Cadeias de Valor Sustentáveis

Theory of Change

Projects supported by the USAID/PCAB program must, in aggregate, contribute to the protection and maintenance of biodiversity, forest cover and ecosystem function in the Brazilian Amazon, and do so in a way that is also supportive or enhancing of community well-being. The expanded Nossa Terra/Sustainable Livelihoods project will contribute to securing biodiversity in Amazonian protected areas by facilitating the entry, permanence or increased scope of participation of resident communities in sustainable, value-added, natural resource-based value chains. The project treats the community-territory-natural resource base in indigenous lands and multiple-use conservation units as a linked socio-ecological system whose resilience is rooted in the dynamic interactions among people, territory and resources and affected by external policy, economic and environmental factors.

Recent studies from the Amazon Fund have identified the lack of sustainable value chains as a weak link in the economy of traditional forest peoples and highlighted the need for work to structure them and improve their sustainability, increasingly connecting them with private sector actors interested in bottom-line solutions. Forest peoples that live in protected areas, however, face several daunting obstacles that need to be overcome in order to move their economies beyond a subsistence level and allow them to participate more readily in regional and national markets. These obstacles include long distances from major markets, lack of adequate transportation and financial infrastructure, and lack of knowledge regarding the requirements for successful business enterprises. Additional constraints, albeit necessary ones, derive from regulations for production in Brazilian protected areas. Resident families and communities in extractive reserves cannot lease land or resources for outside interests to explore, and exploitation of common pool resources is expected to occur in a non-privatized manner with return of benefits to the communities. Therefore, appropriately, timber and non-timber forest products can only be extracted and enter a value chain from extractive reserves at scale through community-based enterprises that control the early, territory-based stages of production[1].
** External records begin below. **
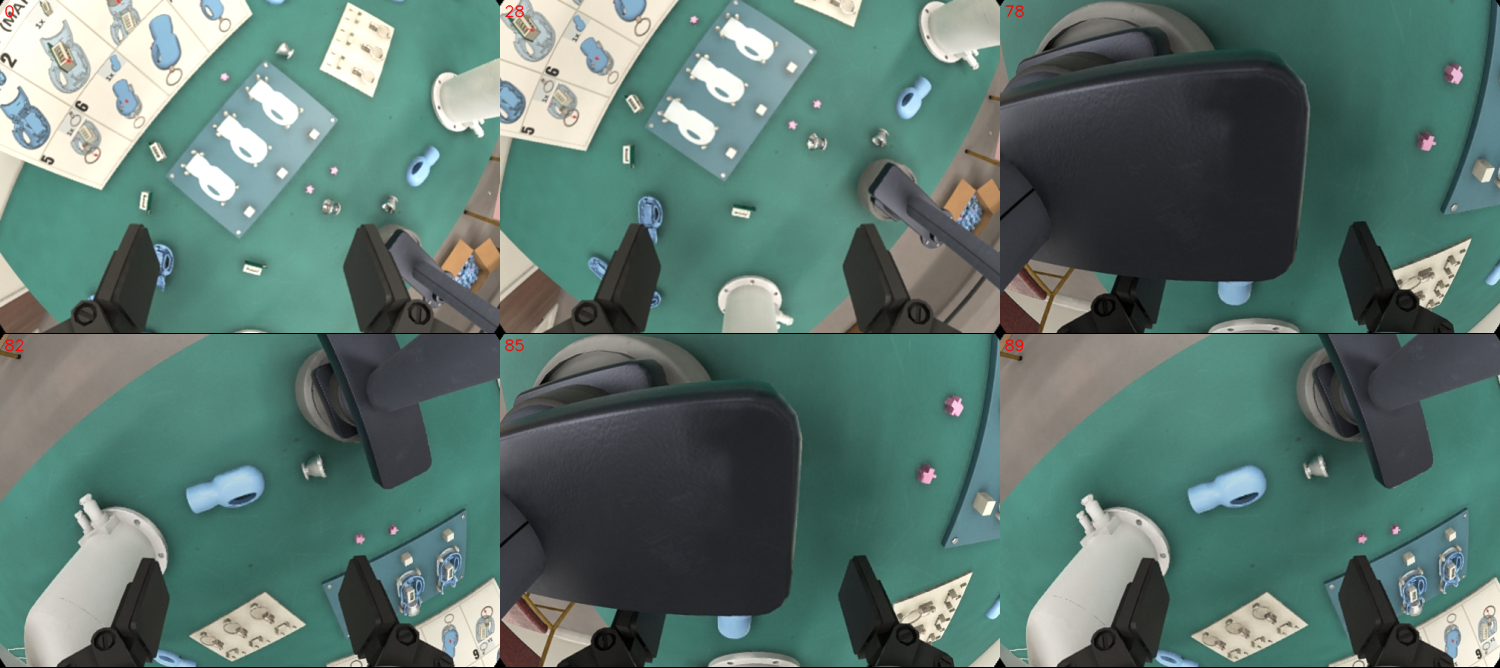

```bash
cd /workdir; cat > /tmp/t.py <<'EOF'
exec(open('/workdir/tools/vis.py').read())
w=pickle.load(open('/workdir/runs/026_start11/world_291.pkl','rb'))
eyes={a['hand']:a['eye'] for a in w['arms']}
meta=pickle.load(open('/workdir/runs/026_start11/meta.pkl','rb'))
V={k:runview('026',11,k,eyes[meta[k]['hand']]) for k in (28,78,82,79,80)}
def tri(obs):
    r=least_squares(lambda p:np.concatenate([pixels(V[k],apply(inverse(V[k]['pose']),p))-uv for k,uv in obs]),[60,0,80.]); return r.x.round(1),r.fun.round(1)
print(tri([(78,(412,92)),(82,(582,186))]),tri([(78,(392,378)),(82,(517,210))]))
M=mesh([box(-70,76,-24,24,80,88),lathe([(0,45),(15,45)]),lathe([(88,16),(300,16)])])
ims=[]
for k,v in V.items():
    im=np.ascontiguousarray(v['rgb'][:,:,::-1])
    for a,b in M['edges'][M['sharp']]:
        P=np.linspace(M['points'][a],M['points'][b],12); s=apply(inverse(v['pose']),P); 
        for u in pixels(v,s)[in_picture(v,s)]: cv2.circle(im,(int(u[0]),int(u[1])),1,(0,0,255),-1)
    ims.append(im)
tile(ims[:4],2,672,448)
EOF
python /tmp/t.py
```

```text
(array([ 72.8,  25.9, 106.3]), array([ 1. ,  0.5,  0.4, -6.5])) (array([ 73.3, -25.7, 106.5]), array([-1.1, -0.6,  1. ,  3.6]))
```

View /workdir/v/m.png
This project addresses many of these obstacles in an integrated, strategic manner. This theory of change starts from several key premises. The project proposes that when protected area communities receive economic benefits from sustainably harvested forest-based products (in addition to the subsistence benefits they already receive from these resources as a result of secure access to their territories) they are less likely to adopt economic activities that damage the forest and are more likely to remain resident in the protected area. If community members themselves are involved in value-added processing and in presenting and negotiating their products in urban areas, then more value and capacities eventually accrue to the communities.


The project works in Indigenous Lands and in Multiple Use protected areas, primarily Extractive Reserves but also National Forests and Sustainable Development Reserves. In National and State Forests, outside of any areas zoned for resident community use, the government can lease forest tracts to the private sector for low-impact timber extraction. Timber production in Extractive Reserves is only allowed by communities, but the communities must have a rigorous, government approved forest management plan. At the other end of the scale of production, individual families can collect and sell non-timber forest products. In the case of tourism, regulations for tourism operation concessions to either the private sector or communities in multiple-use protected areas are still being developed and tested.